Bild: Selbst Halloween wird in Berlin seit vielen Jahren gefeiert
Bei der Suche nach Berliner Geistern kommt man an einem Friedhof natürlich
nicht vorbei. Die Geisterjägerin Sarah Khan führt über den
Dorotheenstädtischen Friedhof in Mitte, wo die geistige und künstlerische
Elite Deutschlands zu Grabe getragen wird. Zwischen den Ruhestätten von
Heinrich Mann, Heiner Müller und Bertolt Brecht streunt wie bestellt eine
schwarze Katze herum. Zum Glück nicht von links nach rechts - ein alter
Volksglauben besagt, das bringe Unglück. Eingemummelt in einen dunklen
Dufflecoat und mit tief in die Stirn gezogener Strickmütze läuft die
38-Jährige über den Prominentenfriedhof und erzählt Geistergeschichten.
Gleich drei sollen sich hier in der Gegend rund um den Nordbahnhof
zugetragen haben.
Die erste spielt auf dem Charitégelände direkt hinter der Friedhofsmauer.

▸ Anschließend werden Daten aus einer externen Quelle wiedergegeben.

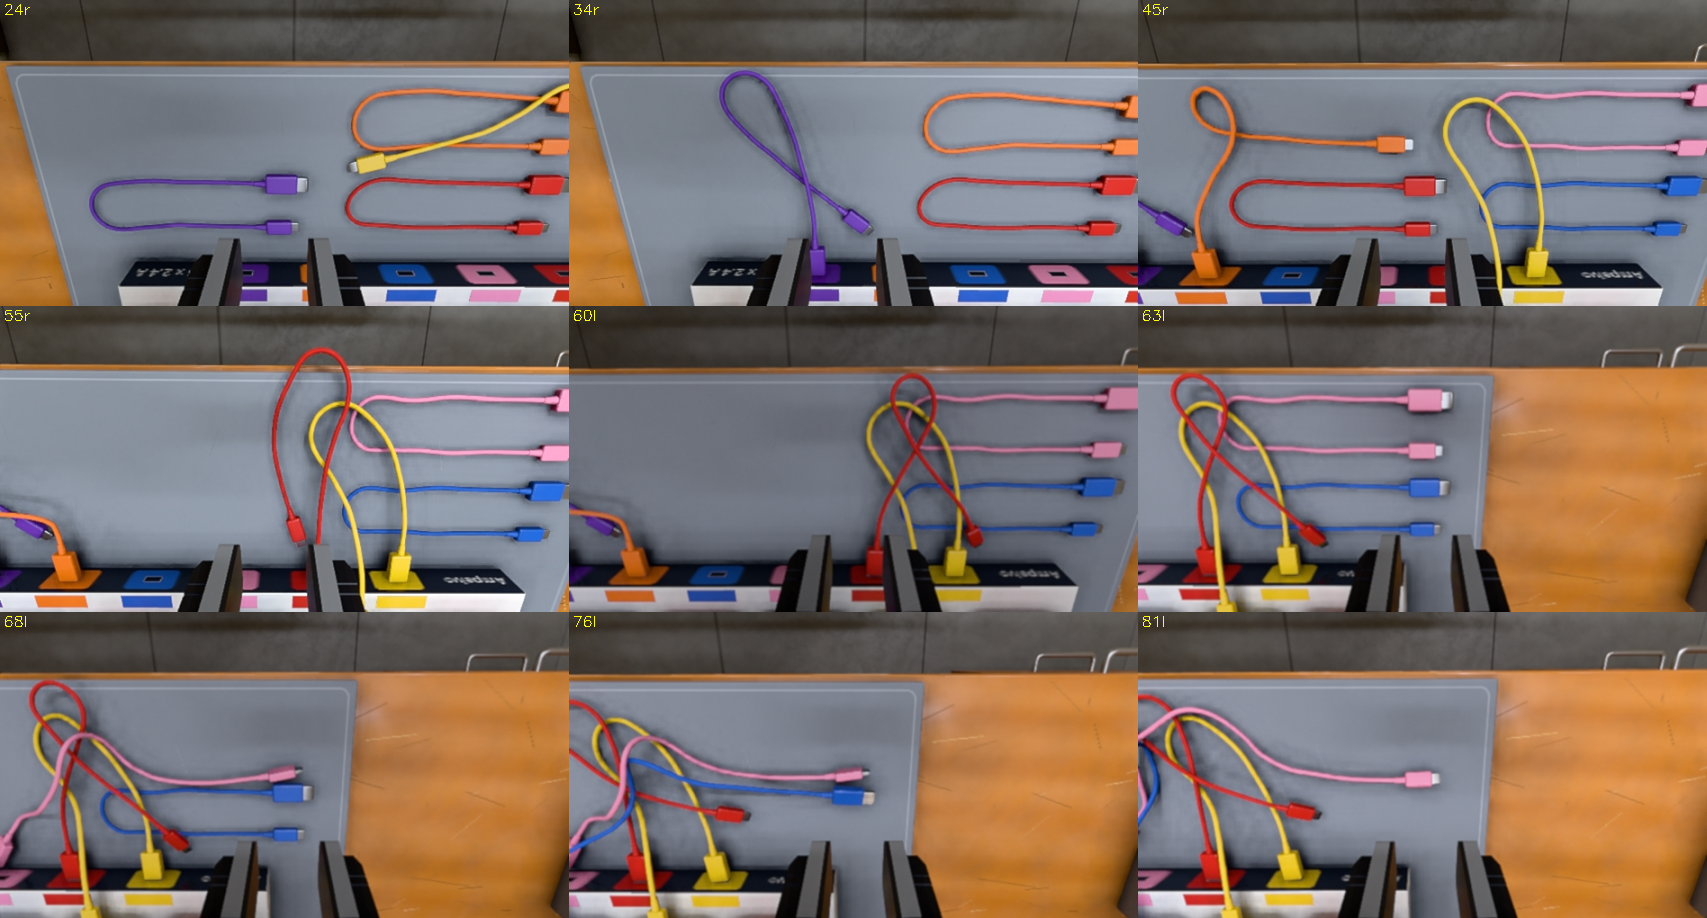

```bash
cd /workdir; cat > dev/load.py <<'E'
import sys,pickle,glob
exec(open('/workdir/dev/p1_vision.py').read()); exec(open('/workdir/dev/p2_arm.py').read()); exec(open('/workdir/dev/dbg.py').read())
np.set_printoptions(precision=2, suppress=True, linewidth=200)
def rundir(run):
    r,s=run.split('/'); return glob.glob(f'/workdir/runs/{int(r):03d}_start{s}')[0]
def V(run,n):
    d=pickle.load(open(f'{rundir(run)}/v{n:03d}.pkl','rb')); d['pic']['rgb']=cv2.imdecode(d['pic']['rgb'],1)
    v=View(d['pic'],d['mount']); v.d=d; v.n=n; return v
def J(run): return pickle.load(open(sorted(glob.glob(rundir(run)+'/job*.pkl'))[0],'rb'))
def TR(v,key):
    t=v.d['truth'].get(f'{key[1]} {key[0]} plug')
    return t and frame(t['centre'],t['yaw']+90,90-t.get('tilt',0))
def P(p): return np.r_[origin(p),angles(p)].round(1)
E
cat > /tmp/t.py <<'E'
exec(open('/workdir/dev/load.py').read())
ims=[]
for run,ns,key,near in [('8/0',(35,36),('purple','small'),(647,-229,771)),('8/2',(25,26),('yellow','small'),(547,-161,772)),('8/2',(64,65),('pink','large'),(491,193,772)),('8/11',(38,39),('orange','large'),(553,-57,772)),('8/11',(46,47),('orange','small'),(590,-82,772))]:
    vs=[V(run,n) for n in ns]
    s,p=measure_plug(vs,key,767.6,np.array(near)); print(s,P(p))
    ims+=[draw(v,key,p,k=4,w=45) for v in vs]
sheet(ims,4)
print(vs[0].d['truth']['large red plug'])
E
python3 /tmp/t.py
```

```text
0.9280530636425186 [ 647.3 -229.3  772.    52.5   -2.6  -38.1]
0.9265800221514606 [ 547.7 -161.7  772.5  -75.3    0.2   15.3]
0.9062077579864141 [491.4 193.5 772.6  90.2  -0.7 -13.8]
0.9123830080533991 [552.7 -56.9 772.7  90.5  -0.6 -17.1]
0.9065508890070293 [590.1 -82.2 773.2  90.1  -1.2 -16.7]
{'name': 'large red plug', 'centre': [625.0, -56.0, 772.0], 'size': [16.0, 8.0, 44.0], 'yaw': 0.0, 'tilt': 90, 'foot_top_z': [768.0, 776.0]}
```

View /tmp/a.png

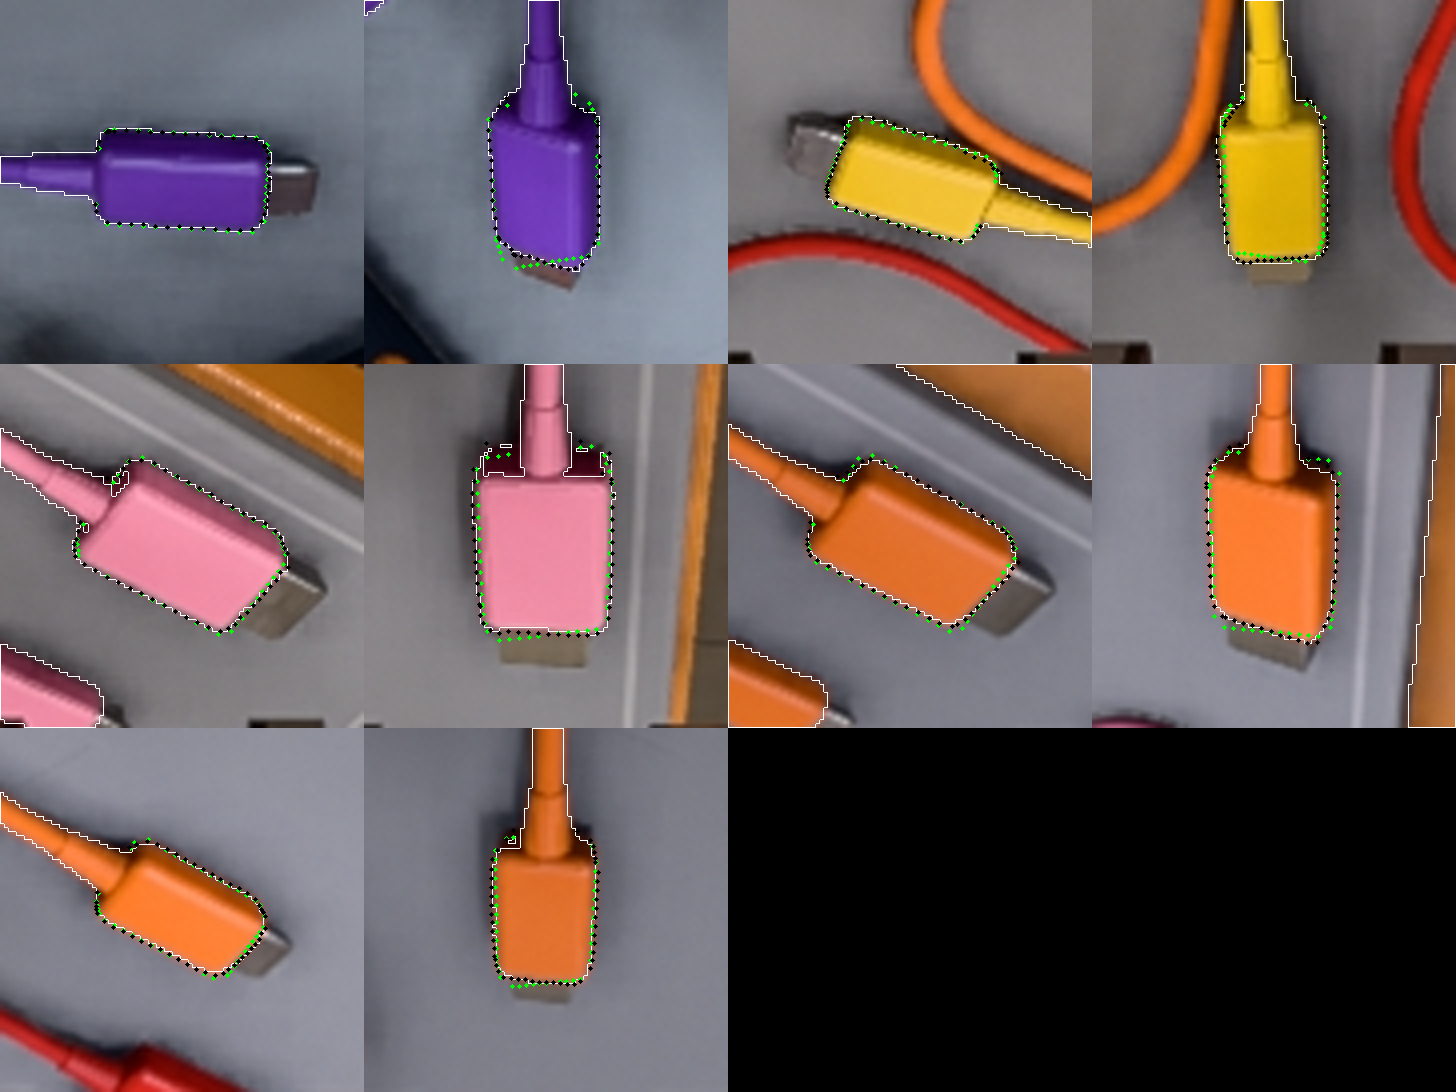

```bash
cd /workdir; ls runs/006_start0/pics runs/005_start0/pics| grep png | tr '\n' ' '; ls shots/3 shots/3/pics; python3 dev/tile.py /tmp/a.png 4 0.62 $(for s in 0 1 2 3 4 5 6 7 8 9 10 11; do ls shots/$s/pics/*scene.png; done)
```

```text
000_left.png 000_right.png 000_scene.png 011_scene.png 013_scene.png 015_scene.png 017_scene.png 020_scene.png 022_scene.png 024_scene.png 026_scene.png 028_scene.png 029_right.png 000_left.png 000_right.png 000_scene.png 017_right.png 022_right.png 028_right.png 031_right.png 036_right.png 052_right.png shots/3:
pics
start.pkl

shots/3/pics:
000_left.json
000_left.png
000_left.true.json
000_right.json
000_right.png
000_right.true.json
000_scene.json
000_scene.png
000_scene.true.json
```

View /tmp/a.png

"Im 18. Jahrhundert gab es dort einen Armenfriedhof", erzählt Khan. Der
Geist einer Dienstmagd, die dort begraben liege, habe ein Haus in der nahen
Invalidenstraße immer wieder heimgesucht. Sie fand heraus, dass in dem Haus
ein Offizier lebte, in den die Dienstmagd unglücklich verliebt war. Die Wut
auf den Offizier, der sie verschmähte, so Khan, habe die Magd keine Ruhe
finden lassen.
"Berlin ist die Stadt der Geister, weil es hier so eine hohe Konzentration
an geplatzten Träumen und ein unglaubliches Gewaltpotenzial gibt", erklärt
die Geisterexpertin. Ihr zufolge sind Geister rastlose Untote, die in ihre
alten Häuser zurückkehren. Im Gegensatz zu anderen Großstädten hätten die
Geister in Berlin immer noch eine große Chance, ihre Häuser im alten
Zustand vorzufinden. "Durch den Sanierungswahn geht diese Phase natürlich
auch bald zu Ende", prophezeit Khan. Die ewige Ruhe bleibe den Gespenstern
verwehrt, weil sie in ihrem irdischen Dasein ein unerfülltes Leben geführt
haben oder unter grausamen Umständen umgekommen sind.
Die selbsternannte Geisterjägerin Khan ist eigentlich Schriftstellerin und
fängt genau genommen keine Geister, sondern Geschichten über ebensolche.
Nach drei Romanen und neben ihrer Arbeit als Journalistin hat sie im
vergangenen Jahr den Erzählband "Die Gespenster von Berlin" herausgebracht.
Dafür hat sie die Geistererfahrungen von Freunden und Freundesfreunden, von
Bekannten und Nachbarn literarisch dokumentiert, eine Art Schwester Grimm
will sie sein, die Sammlerin Berlins schauriger Geschichten.
In den Erzählungen spielt es keine Rolle, ob es die wandelnden Untoten
wirklich gibt. Khan interessiert die Geschichte hinter der Geschichte,
Geister sind für sie Verbindungswesen zwischen Gegenwart und Vergangenheit.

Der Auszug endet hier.